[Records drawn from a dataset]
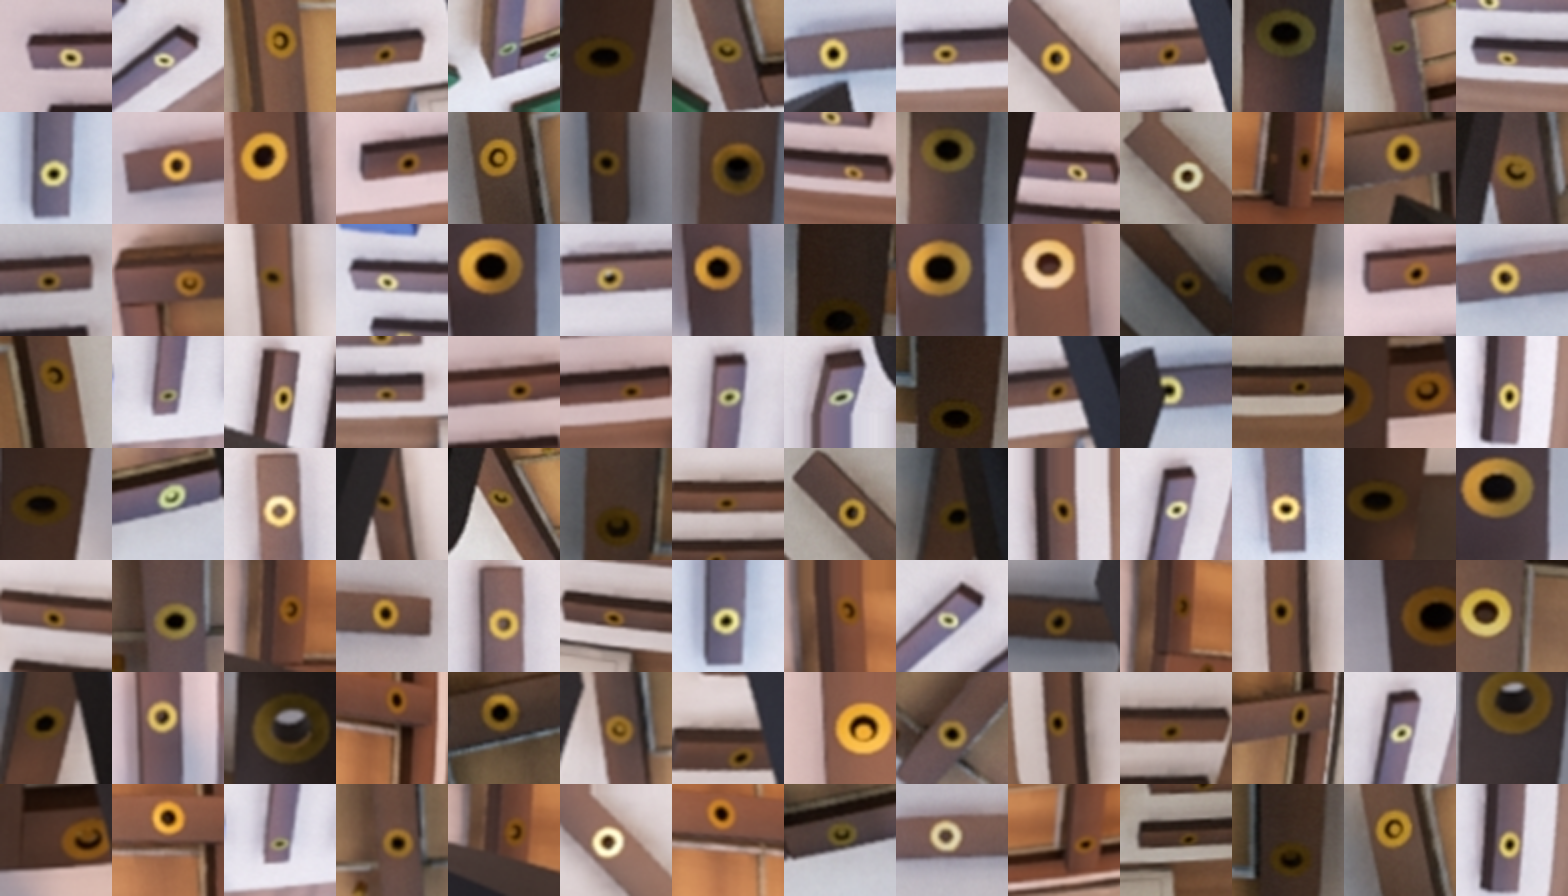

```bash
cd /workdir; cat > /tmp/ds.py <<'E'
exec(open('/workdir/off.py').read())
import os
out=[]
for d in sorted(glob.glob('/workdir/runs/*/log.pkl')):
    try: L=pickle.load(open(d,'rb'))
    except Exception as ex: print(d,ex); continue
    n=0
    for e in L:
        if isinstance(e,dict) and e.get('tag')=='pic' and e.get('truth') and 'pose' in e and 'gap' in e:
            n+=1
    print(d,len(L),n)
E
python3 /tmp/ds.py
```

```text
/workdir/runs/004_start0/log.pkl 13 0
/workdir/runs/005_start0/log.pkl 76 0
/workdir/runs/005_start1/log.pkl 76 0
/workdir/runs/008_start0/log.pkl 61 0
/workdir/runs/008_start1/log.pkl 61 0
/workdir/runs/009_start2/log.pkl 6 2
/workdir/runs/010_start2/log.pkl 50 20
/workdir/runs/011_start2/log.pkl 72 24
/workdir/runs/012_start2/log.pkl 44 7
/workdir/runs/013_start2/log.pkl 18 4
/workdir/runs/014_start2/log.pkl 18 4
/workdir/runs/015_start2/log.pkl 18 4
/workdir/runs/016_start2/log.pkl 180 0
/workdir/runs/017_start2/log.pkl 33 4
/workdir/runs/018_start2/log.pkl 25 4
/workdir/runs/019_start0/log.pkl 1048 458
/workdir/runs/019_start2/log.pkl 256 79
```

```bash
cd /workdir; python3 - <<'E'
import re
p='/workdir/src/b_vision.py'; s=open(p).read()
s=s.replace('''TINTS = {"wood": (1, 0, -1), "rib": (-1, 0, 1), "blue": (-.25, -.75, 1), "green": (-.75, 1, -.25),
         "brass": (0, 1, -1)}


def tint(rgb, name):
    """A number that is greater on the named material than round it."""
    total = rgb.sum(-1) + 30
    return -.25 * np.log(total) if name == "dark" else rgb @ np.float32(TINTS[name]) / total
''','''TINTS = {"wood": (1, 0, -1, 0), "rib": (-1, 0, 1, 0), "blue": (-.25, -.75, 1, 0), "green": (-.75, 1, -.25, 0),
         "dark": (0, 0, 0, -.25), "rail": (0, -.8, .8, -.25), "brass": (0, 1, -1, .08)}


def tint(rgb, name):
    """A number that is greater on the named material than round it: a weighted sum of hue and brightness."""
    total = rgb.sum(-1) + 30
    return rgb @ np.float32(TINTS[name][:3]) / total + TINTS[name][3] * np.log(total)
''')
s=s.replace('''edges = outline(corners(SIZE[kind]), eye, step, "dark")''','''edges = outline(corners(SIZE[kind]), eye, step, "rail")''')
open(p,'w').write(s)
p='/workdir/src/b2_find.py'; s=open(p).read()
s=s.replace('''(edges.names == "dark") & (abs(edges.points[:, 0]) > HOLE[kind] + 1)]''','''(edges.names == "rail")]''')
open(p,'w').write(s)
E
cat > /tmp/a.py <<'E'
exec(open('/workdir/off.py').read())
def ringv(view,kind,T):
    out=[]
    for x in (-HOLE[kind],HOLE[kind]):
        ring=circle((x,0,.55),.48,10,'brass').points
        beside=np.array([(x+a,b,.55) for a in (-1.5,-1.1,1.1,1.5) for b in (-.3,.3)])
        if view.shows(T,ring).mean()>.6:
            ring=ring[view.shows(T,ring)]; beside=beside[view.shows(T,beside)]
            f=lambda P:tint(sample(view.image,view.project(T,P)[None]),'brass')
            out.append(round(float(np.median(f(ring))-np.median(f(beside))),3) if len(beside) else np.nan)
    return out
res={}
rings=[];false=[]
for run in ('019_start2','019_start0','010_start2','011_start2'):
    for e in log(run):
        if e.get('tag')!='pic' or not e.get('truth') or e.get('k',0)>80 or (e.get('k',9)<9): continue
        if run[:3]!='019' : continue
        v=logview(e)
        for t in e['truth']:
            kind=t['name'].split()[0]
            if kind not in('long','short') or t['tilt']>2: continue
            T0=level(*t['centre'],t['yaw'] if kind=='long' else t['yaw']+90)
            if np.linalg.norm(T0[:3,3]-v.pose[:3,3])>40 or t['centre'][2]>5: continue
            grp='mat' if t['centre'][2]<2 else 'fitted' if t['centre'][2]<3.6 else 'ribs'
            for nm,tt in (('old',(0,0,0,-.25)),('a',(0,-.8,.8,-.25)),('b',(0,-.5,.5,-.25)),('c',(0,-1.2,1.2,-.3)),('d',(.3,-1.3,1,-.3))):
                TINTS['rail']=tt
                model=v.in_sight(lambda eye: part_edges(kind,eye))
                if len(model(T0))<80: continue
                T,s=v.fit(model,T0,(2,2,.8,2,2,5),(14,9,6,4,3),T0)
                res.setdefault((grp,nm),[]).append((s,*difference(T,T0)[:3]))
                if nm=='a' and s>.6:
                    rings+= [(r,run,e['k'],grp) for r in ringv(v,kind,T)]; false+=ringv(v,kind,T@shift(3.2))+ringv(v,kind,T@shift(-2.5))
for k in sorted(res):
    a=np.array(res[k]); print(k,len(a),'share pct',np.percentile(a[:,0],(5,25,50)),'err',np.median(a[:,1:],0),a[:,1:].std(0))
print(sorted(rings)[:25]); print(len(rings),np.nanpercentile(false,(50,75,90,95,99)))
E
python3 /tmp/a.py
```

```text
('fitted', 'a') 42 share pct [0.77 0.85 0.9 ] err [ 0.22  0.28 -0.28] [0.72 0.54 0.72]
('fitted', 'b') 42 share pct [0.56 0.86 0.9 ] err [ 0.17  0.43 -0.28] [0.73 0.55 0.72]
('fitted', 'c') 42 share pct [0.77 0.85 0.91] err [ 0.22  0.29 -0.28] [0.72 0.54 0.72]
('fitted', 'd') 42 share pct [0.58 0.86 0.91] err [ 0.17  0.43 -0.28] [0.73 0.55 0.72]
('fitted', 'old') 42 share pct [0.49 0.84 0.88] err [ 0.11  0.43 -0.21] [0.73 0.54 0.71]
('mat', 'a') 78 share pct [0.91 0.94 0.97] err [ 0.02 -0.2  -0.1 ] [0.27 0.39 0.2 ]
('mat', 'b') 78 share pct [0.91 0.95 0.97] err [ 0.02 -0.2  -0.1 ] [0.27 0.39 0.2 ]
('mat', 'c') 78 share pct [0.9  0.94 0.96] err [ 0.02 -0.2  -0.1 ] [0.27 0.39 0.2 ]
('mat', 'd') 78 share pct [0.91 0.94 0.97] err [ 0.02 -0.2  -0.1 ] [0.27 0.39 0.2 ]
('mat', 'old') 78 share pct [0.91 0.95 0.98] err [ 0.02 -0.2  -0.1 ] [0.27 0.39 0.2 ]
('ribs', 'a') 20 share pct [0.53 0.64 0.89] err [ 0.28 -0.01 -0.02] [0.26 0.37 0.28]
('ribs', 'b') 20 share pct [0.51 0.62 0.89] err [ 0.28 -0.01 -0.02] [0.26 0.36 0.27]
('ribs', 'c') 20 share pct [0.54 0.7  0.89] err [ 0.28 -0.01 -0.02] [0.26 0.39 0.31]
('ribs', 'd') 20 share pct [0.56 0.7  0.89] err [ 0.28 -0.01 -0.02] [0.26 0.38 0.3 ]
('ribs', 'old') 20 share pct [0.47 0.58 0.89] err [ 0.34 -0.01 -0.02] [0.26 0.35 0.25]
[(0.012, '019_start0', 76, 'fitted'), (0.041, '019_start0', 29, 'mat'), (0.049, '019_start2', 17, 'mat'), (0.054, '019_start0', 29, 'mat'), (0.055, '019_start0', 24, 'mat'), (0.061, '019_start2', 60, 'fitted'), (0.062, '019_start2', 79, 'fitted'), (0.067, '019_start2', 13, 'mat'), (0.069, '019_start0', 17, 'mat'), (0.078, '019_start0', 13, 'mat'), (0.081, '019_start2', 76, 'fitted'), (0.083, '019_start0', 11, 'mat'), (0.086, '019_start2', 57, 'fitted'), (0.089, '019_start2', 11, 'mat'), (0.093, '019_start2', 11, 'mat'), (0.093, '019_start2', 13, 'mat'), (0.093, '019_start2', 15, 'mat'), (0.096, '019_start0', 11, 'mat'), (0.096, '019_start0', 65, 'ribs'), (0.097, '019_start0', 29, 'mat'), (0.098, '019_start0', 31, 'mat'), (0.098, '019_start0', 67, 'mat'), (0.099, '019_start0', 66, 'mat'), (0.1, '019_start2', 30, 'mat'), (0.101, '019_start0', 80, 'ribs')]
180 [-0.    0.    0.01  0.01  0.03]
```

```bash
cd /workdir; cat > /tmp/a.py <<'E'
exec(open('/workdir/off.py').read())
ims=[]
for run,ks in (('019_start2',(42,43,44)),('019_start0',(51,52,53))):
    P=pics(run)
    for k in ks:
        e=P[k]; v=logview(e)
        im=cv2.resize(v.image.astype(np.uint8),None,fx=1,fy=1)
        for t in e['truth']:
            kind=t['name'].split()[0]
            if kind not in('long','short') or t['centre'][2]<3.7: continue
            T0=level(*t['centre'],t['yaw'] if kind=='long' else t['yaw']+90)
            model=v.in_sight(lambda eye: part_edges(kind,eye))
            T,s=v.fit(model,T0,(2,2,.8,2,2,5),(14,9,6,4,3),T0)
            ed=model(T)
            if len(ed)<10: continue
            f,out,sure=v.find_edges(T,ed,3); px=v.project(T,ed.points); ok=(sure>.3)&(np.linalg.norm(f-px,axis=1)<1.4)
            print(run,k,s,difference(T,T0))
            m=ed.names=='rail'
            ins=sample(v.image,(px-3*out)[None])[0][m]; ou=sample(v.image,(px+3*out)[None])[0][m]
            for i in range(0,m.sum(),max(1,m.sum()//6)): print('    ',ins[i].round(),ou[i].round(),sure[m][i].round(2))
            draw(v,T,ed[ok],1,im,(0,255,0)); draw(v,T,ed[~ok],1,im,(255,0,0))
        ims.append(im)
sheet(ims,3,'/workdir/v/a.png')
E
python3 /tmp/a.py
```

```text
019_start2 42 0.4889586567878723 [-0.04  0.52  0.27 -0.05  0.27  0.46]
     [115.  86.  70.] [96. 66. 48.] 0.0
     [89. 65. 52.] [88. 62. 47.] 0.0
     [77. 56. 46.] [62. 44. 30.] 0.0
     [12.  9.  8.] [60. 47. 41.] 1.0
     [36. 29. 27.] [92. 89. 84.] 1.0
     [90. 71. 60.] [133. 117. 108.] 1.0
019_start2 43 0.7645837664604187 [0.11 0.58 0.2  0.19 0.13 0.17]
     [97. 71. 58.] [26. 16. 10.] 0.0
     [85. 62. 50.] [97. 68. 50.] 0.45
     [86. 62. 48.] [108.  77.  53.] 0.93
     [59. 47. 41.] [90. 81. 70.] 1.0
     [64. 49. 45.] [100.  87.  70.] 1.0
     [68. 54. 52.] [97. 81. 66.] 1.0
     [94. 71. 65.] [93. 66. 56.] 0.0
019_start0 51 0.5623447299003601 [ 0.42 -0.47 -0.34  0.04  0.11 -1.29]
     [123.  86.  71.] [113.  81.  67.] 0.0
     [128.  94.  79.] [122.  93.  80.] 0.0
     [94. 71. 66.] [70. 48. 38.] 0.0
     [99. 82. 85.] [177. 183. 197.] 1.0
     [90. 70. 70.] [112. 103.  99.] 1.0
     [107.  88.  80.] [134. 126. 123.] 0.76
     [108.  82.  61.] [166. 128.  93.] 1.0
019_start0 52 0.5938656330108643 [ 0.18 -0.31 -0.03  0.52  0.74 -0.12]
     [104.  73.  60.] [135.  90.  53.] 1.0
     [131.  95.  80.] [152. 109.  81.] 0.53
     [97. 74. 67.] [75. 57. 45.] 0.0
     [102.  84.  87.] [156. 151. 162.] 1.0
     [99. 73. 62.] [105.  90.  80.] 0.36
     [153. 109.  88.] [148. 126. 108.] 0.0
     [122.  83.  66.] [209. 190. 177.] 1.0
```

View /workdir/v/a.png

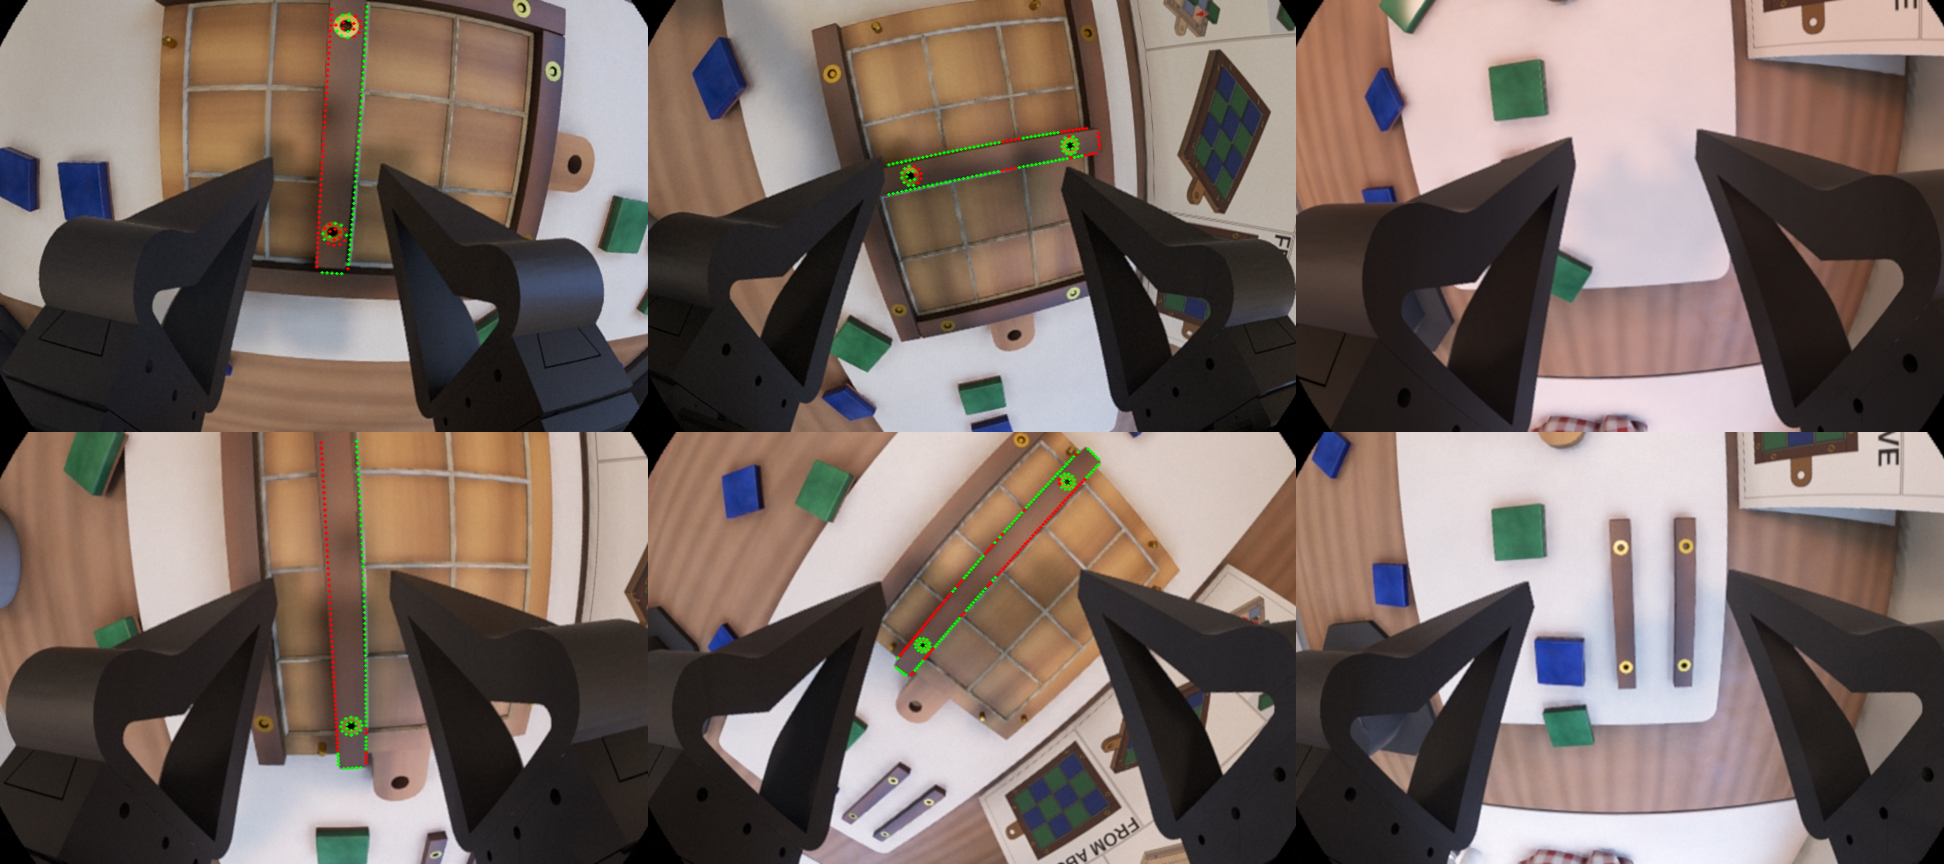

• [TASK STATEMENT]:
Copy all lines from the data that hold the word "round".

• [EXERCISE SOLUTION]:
    """A number that is greater on the named material than round it."""
    """A number that is greater on the named material than round it: a weighted sum of hue and brightness."""
            out.append(round(float(np.median(f(ring))-np.median(f(beside))),3) if len(beside) else np.nan)
            for i in range(0,m.sum(),max(1,m.sum()//6)): print('    ',ins[i].round(),ou[i].round(),sure[m][i].round(2))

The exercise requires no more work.